Мысли Назефри закрутились в голове, и неожиданная идея выскользнула из общего потока:
— Камилли! Нам необходимо связаться с Аликеном! Он поможет. Это наш шанс.
— Но пока Вы с Эстой не поправитесь, мы не сможем отсюда уйти.
— Не важно. Главное — это последовательность наших действий. Нам с Эстой в поселения лучше не заходить. Сам понимаешь, добром это не кончится. Но вы с Урджином вполне можете сойти за
заблудившихся. Попросите допустить вас к информационной сети и оставите сообщение для Аликена. Эста знает пороли и кодировки. Конечно же — это и есть наш шанс!— У тебя голова работает, как часы, даже в таком состоянии.
— Это комплемент? — улыбнулась Назефри.
— Самый, что ни на есть.
— Тогда спасибо!
— Назефри? — позвал Камилли.
— Да.
— Прости меня за те слова, что я тогда сказал. Глупо все это и неправильно.
Она молчала.
— Назефри?
— Я простила, Камилли. Не стоит тебе вспоминать об этом.
— О чем Вы там шепчитесь? — послышался хриплый голос Урджина.
— С добрым утром, кузен, — засмеялся Камилли. — Пока ты спал, Назефри придумала, как нам из этой переделки выбраться…
Глава 23
Все ужинали, когда вдруг Эста резко поднялась в постели и села, оглядываться по сторонам.
— Урджин? — позвала она.
Он тут же был возле нее. И несмотря на присутствие посторонних рядом, стал обнимать ее и судорожно целовать волосы, глаза, щеки, губы.
— Урджин, — выдохнула она и повисла на нем.
— Наконец-то! Ты проснулась! Что-нибудь болит? Холодно? Пить? Может, есть? Что Эста? Скажи что-нибудь?
— Туалет… — тихо ответила она, и, подорвавшись с кровати, выбежала из дома.
Камилли и Назефри засмеялись.
— Ну что, герой? Жена проснулась и тут же убежала от тебя?
— Камилли, я когда-нибудь тебе врежу, — разозлился Урджин и пошел вслед за ней.
Она стояла, облокотившись к дереву спиной, и оглядывалась по сторонам. Сумерки сгустились, и туманное марево медленно распространялось над теплой озерной водой.
— Эста?
Она обернулась к нему и не смогла сдержать слез. Он был жив. Жив! По сравнению с этим все ее переживания, обиды, боль меркли, и оставалось только облегчение от того, что он все еще жив. Что же это за чувство такое? Оно выжало ее, выкрутило, сломало и опустошило. Сделало слабой, зависимой, беспомощной и безвольной. Одно его слово, интонация, прикосновение, одна его эмоция, которую она воспринимала, как нечто теплое или холодное, были способны возвысить или уничтожить ее.
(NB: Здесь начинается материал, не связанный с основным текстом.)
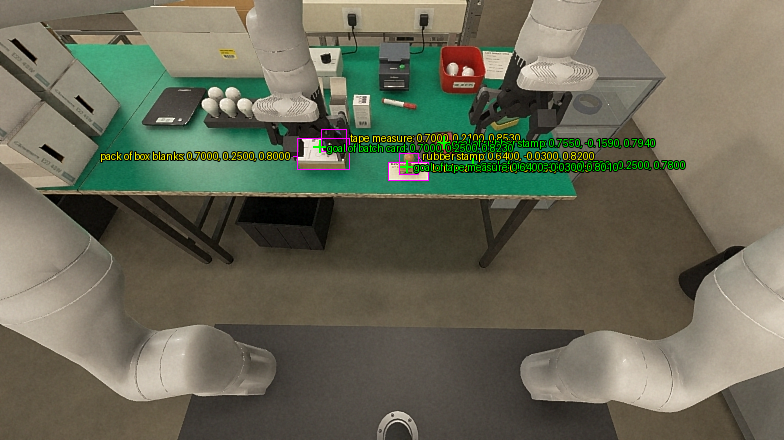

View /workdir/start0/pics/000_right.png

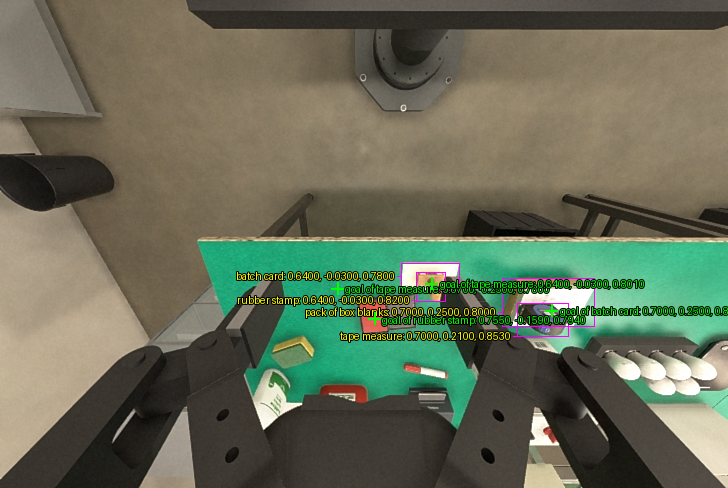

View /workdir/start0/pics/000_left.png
Ее. Человека без роду и племени, сущность, рожденную полукровкой, существо, воспитанное Наследницей. Она никто для него. А он? Он — все.
Ведь жизнь не раз учила ее не надеяться, не полагаться на удачу, которая и без того слишком изменчива. Но она решила рискнуть. И что? Она потеряла себя. Сколько это продлиться? Год, два? Ведь он оставлял всех своих женщин. Он оставил Клермонт, с которой прожил столько лет, и которую, очевидно, любил. Кто она, а кто Клермонт? Нельзя построить счастье на лжи. Невозможно обманом заставить человека быть рядом.
Так чего же хочет она? Она хочет, чтобы он жил. Все очень просто: жил и был счастлив. Чего она хочет для себя? Чтобы он любил ее. Она хочет, чтобы он ее любил.